Kara Şövalye Yükseliyor
Batman, gerek gizemli oluşu, gerek sıra dışı karakterleri, gerekse simsiyah kostümüyle; kahramanlar içinde hep daha özel bir yere sahip olmuştu. İşte şimdi serinin yine farklı bir filmiyle karşı karşıyayız. Kadrosunda dev isimler bulunduran ve müziklerini Oscar’lı Hans Zimmer’ın yaptığı film, parlak karakterleri parlak yıldızlarla buluşturarak onlara muhteşem bir performans yüklüyor. Batman hayranlarının en ön sıralardan saf tutacağını hissederken, seriyi izlememiş insanların bile bu filmi kaçırmaması gerektiğini düşünüyorum.

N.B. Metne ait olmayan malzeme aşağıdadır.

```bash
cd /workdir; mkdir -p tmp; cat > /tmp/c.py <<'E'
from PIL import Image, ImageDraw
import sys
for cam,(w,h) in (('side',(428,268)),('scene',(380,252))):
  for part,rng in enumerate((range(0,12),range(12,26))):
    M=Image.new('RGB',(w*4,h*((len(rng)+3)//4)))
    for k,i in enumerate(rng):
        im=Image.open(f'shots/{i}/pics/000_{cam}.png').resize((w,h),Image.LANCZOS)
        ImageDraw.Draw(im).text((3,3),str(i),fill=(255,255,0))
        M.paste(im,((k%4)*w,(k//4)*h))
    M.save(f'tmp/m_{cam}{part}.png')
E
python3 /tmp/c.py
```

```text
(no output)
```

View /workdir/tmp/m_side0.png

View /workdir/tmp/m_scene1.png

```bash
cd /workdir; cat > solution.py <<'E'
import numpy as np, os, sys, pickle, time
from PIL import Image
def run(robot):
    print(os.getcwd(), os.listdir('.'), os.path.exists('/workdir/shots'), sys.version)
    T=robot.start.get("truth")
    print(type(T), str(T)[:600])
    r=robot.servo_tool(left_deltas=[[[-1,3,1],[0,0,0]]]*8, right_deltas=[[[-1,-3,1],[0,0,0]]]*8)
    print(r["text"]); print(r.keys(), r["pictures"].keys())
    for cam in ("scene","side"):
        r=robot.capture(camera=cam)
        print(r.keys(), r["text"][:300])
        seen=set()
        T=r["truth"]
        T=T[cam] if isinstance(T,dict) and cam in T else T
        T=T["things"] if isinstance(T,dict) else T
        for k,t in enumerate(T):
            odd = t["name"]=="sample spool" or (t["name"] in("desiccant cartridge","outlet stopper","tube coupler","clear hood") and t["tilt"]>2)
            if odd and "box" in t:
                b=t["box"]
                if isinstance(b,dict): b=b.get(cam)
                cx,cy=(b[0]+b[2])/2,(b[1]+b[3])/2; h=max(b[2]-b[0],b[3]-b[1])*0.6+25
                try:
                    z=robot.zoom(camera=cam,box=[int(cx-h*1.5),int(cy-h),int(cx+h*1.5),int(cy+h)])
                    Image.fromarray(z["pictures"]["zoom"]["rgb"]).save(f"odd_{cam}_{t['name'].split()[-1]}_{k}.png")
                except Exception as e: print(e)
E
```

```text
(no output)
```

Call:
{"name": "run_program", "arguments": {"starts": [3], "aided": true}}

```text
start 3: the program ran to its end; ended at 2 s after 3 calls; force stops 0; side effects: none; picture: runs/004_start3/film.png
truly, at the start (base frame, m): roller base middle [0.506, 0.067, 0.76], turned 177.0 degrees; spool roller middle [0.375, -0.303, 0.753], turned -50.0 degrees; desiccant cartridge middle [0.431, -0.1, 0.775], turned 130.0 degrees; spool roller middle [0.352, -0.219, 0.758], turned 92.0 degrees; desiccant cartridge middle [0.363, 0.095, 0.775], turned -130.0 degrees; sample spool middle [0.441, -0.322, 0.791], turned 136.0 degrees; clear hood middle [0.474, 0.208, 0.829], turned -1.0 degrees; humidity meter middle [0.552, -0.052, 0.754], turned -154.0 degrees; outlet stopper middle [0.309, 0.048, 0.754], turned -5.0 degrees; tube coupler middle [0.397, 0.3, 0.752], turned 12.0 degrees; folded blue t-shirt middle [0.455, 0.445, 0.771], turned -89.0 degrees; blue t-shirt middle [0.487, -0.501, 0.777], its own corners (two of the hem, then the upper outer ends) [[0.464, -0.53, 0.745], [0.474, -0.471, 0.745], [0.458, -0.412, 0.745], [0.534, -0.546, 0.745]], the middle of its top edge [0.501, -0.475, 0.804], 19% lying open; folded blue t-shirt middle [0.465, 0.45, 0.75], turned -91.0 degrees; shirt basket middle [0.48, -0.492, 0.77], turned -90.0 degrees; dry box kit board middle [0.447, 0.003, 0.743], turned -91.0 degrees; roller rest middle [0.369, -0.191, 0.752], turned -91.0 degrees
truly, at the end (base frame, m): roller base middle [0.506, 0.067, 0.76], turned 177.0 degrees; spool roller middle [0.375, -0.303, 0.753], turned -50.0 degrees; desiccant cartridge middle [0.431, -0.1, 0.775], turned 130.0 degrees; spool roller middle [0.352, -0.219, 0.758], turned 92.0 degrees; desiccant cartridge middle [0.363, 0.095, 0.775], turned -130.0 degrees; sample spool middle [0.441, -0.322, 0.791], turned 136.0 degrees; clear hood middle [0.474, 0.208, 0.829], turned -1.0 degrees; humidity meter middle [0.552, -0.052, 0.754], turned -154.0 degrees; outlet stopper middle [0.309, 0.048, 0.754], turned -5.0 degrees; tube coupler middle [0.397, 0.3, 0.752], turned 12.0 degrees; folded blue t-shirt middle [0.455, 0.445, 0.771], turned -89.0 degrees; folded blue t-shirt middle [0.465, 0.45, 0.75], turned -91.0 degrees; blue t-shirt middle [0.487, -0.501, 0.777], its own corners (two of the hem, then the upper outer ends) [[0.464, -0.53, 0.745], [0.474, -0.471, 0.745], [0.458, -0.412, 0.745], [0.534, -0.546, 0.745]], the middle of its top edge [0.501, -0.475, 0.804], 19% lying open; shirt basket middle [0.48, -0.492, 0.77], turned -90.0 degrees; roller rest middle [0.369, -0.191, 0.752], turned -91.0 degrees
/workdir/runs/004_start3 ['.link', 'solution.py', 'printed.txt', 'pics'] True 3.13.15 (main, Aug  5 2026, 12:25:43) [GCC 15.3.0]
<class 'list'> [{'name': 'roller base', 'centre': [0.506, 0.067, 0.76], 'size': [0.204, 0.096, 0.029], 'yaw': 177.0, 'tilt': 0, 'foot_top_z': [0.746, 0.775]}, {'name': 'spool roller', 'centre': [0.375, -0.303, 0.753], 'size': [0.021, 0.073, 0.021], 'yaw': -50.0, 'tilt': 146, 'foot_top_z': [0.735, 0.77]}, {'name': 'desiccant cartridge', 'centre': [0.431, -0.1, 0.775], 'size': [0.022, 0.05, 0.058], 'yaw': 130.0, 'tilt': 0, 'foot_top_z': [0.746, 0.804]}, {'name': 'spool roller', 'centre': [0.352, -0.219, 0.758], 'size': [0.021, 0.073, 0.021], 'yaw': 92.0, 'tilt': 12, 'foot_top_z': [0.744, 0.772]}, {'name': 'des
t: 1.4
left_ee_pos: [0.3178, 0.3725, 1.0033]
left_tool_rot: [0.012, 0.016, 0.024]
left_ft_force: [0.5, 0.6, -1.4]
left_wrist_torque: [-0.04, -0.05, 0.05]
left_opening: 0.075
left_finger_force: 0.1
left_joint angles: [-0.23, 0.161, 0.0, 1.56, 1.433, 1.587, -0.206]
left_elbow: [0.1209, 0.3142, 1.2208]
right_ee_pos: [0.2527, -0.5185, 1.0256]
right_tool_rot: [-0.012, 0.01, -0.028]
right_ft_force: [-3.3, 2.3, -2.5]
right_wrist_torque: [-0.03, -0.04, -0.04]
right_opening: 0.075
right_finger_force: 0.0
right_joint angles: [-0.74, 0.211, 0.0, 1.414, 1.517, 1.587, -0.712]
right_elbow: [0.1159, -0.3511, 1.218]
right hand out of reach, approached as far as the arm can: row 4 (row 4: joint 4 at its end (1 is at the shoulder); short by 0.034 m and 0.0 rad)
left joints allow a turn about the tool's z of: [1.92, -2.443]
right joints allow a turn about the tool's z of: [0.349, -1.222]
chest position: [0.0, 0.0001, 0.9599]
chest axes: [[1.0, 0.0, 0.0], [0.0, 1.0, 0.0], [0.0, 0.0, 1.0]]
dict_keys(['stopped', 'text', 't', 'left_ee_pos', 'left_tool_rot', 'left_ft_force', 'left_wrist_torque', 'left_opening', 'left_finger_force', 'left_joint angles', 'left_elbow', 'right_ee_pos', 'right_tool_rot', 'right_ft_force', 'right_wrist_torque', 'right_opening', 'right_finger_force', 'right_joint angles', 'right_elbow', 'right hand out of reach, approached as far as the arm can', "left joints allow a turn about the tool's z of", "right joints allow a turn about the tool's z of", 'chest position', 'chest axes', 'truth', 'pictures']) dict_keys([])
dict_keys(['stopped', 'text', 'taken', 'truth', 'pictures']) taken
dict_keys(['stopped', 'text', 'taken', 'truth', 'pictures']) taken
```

Vampir Avcısı: Abraham Lincoln
İşte karşımızda yeni bir vampir filmi. Bu defakiyse avcısının tarafında. 19. yüzyılda Avrupa tamamen vampir işgali altındayken, Abraham ve ailesi kaçıp yeni dünyaya sığınırlar. Kısa süre sonra burada da vampirler yüzünden ailesini kaybeden Abraham, intikam almaya yemin eder. Kumarı büyük, kartları açık oynayan Abraham, Amerika’ya başkan seçilir ve 11 Güney Eyaleti ile Washington yönetimi arasında çıkan İç Savaş, vampirler ve insanlar arasında geçen iktidar mücadelesine dönüşecektir. Abraham Lincoln’ü böyle bir filmde kullanmak ne derece doğru bilemesem de; vampirlerin revaçta olmasından dolayı, piyasayı takip eden ve talebe göre arz veren bir yapım daha bizleri bekliyor.
Bourne’nün Mirası
The Bourne Legacy, yani bildiğimiz Bourne efsanesi geri döndü! Hem de bu defa evrenin genişlemesi söz konusu! İlk üç filmde yaşanan olaylarla doğrudan bağlantılı olan filmde yeni gördüğümüz şeylerden biri de efsaneye yeni katılan CIA ajanı Aaron Cross. İlk üç filmde yaşanan olayların Cross’un hayatına direk etki etmesi de son derece ilgi çekici. Bourne hayranları son derece mutlu olacaklar.
Yazın da sinemaya mı gidilirmiş demeyin! O zaman haydi sinemaya! İyi seyirler!